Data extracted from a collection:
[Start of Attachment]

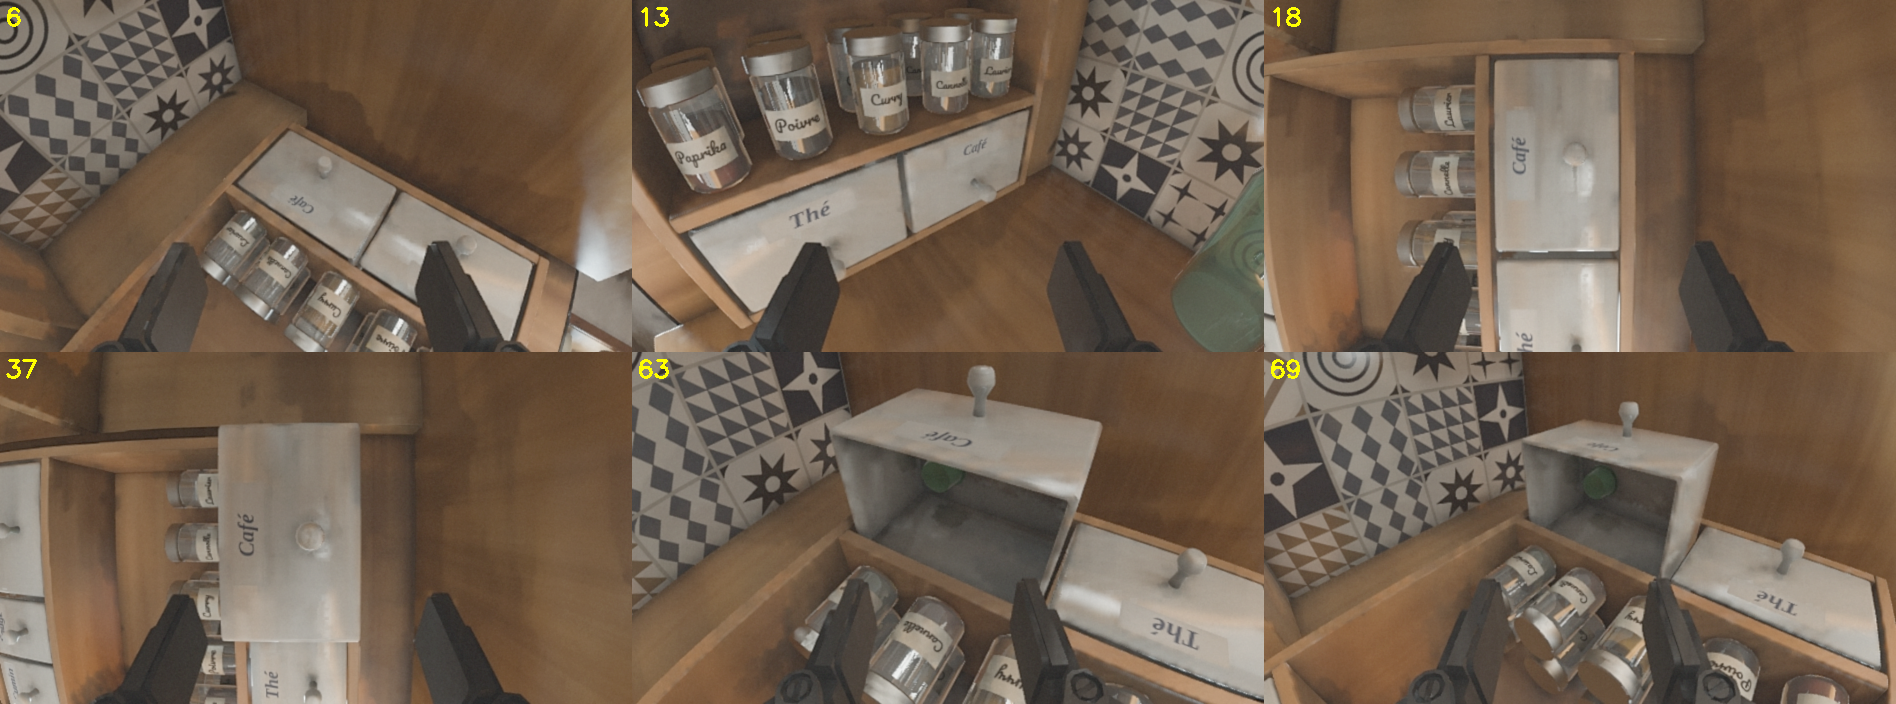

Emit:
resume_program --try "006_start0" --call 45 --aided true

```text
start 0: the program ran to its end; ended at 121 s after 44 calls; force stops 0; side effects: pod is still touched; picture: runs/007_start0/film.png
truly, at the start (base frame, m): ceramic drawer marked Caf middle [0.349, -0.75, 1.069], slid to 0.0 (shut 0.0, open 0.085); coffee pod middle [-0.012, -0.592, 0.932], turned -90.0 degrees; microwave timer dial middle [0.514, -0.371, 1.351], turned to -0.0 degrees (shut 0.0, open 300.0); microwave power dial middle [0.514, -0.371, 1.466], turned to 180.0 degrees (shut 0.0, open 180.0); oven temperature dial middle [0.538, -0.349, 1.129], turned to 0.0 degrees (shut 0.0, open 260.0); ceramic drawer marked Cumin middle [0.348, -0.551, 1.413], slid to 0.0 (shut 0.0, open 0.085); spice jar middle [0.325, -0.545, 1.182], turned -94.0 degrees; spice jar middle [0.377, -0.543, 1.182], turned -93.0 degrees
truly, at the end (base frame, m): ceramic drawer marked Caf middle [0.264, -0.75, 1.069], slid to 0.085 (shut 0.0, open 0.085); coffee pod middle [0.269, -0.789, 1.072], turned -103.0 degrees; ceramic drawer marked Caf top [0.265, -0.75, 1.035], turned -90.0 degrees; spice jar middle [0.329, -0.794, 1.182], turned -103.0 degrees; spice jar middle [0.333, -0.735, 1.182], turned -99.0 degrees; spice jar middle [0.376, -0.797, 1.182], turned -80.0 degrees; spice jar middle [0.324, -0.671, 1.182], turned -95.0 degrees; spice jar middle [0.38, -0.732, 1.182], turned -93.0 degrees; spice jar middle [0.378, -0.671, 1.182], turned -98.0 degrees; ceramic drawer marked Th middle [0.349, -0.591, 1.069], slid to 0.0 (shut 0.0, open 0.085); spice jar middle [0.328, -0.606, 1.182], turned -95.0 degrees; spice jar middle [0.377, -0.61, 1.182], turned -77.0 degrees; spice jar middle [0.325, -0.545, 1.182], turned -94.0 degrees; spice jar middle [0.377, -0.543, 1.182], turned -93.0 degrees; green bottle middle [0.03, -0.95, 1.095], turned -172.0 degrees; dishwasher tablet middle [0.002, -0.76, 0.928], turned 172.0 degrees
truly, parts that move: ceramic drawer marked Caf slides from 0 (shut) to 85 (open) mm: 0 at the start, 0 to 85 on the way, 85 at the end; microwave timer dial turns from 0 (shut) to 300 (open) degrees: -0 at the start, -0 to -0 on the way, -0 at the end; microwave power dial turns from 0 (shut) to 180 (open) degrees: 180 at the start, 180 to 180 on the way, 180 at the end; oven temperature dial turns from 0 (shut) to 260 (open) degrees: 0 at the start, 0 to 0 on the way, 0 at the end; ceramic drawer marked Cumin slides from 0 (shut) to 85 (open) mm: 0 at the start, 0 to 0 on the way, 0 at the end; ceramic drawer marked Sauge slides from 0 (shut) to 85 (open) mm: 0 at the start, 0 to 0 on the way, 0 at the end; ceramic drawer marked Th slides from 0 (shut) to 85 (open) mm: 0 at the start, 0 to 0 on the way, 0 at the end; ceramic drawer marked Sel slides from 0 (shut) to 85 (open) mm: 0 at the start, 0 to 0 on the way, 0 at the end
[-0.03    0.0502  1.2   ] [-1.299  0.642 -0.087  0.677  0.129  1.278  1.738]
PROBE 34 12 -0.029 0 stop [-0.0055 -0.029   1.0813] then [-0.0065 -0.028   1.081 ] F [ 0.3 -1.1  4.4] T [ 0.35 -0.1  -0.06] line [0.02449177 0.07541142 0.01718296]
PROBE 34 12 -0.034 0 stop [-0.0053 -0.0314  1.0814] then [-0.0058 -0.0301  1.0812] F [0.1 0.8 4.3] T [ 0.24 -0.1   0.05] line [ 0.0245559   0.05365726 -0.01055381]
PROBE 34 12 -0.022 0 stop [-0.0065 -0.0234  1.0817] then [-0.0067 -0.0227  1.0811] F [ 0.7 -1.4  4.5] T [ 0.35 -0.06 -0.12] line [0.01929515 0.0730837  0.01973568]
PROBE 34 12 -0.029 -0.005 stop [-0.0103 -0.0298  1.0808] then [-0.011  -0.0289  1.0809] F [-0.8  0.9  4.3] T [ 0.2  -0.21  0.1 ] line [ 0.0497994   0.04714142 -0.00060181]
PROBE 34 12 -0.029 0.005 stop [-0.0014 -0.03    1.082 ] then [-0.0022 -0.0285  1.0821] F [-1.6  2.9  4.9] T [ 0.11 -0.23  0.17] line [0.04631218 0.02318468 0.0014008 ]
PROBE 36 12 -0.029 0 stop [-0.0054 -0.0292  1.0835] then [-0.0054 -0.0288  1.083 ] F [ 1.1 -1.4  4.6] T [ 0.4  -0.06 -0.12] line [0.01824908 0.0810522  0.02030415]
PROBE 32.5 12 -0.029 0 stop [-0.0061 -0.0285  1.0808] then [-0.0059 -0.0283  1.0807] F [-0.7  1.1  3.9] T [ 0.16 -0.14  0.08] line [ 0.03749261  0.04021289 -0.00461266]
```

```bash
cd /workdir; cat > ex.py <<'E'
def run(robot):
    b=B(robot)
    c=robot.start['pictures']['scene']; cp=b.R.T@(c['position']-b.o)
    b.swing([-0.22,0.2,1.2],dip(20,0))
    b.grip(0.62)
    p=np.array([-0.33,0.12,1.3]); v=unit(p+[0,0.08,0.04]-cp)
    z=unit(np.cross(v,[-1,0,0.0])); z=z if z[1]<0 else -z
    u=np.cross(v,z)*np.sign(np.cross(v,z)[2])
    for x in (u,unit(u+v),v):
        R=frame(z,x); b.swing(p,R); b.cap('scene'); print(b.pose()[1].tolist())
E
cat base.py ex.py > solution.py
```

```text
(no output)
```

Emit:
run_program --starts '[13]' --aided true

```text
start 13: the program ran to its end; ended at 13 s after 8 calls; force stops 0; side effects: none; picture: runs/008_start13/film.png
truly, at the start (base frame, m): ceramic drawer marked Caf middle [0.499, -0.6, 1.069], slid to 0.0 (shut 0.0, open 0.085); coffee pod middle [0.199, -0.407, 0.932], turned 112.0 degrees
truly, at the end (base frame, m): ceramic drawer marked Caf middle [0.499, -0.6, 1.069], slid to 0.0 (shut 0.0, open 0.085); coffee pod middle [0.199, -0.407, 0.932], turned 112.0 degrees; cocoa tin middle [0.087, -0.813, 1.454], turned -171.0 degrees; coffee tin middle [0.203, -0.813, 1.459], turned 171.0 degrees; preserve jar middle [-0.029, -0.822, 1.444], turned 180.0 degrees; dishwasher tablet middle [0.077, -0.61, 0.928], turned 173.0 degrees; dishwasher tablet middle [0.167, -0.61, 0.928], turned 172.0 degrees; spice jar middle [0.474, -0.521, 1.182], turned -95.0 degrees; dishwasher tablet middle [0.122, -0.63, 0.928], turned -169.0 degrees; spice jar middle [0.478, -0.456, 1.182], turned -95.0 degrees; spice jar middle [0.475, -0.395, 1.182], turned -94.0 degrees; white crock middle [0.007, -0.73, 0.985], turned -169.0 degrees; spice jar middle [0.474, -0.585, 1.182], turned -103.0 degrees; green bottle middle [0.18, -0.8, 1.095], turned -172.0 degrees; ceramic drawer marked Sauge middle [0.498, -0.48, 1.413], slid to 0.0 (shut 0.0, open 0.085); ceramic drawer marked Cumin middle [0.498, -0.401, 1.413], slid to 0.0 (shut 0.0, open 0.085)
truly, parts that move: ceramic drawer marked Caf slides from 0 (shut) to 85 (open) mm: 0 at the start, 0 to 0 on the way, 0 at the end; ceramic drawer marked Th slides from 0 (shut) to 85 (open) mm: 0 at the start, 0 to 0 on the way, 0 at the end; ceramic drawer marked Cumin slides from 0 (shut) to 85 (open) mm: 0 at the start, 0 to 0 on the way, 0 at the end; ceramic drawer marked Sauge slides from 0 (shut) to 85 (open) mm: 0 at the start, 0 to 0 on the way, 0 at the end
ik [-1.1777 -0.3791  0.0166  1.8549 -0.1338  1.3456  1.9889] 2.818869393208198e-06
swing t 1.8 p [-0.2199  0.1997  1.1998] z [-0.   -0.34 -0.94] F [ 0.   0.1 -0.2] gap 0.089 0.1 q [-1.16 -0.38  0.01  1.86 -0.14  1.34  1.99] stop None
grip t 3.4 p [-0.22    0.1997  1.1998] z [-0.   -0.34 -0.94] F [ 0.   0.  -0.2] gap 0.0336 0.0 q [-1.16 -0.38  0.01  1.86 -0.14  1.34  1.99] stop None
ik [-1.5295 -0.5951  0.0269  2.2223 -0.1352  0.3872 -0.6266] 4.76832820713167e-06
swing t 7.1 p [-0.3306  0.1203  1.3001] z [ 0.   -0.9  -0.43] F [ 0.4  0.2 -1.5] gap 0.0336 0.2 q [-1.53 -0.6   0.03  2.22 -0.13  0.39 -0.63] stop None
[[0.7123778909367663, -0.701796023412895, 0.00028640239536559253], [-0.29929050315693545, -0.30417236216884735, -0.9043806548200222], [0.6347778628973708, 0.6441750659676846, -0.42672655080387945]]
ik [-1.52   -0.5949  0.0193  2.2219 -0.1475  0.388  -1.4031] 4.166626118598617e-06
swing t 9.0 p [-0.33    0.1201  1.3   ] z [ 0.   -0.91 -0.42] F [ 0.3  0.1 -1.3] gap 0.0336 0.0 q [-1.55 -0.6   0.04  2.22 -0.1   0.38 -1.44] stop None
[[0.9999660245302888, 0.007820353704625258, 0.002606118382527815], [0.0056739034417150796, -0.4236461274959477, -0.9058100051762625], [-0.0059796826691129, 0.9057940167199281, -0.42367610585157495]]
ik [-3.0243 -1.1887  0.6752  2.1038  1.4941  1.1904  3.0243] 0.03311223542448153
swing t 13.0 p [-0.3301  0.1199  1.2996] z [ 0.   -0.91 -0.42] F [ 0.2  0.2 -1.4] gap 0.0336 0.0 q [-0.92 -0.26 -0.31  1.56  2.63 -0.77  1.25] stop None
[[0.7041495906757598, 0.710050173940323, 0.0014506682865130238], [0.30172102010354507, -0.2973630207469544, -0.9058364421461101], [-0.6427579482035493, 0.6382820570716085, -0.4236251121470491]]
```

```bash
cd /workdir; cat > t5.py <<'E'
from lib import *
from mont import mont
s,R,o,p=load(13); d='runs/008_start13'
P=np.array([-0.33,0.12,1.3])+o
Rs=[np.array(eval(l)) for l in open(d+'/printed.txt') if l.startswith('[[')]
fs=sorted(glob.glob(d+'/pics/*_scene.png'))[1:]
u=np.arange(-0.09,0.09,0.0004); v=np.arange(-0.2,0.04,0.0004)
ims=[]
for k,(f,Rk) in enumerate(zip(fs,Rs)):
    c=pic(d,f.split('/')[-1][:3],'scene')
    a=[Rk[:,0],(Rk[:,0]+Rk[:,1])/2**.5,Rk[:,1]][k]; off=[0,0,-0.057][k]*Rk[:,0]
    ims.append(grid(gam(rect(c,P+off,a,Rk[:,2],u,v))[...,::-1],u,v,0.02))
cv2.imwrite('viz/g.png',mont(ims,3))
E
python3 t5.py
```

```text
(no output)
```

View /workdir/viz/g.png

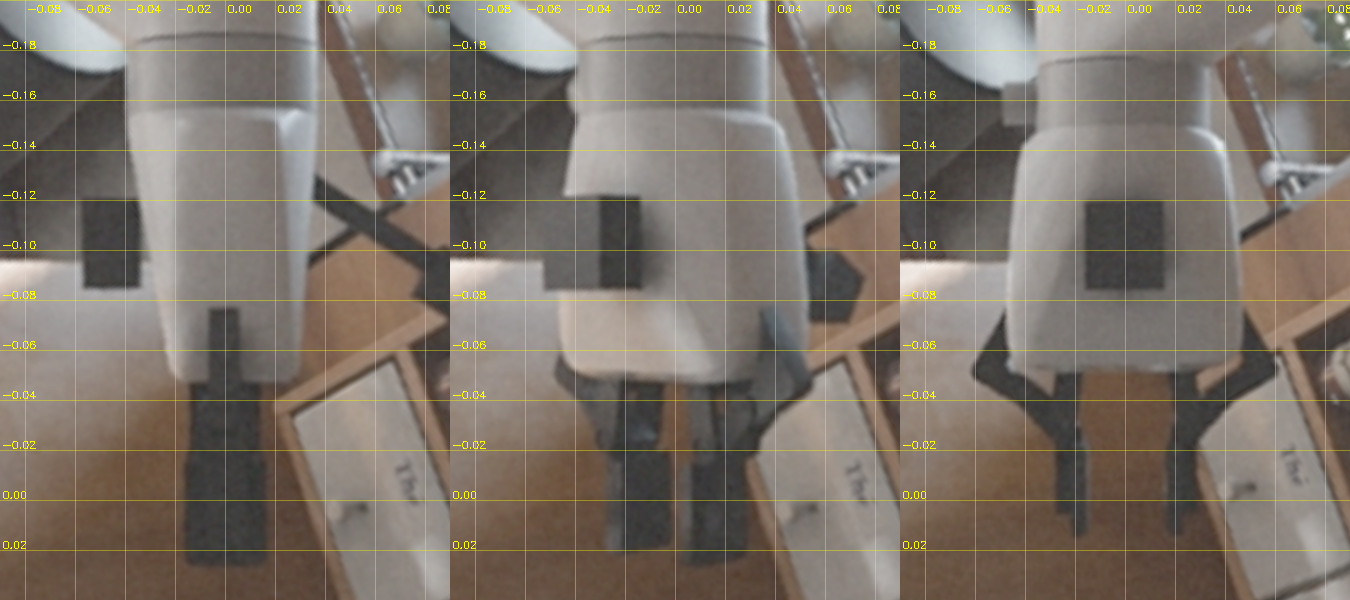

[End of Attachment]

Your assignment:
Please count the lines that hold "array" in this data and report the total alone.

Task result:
3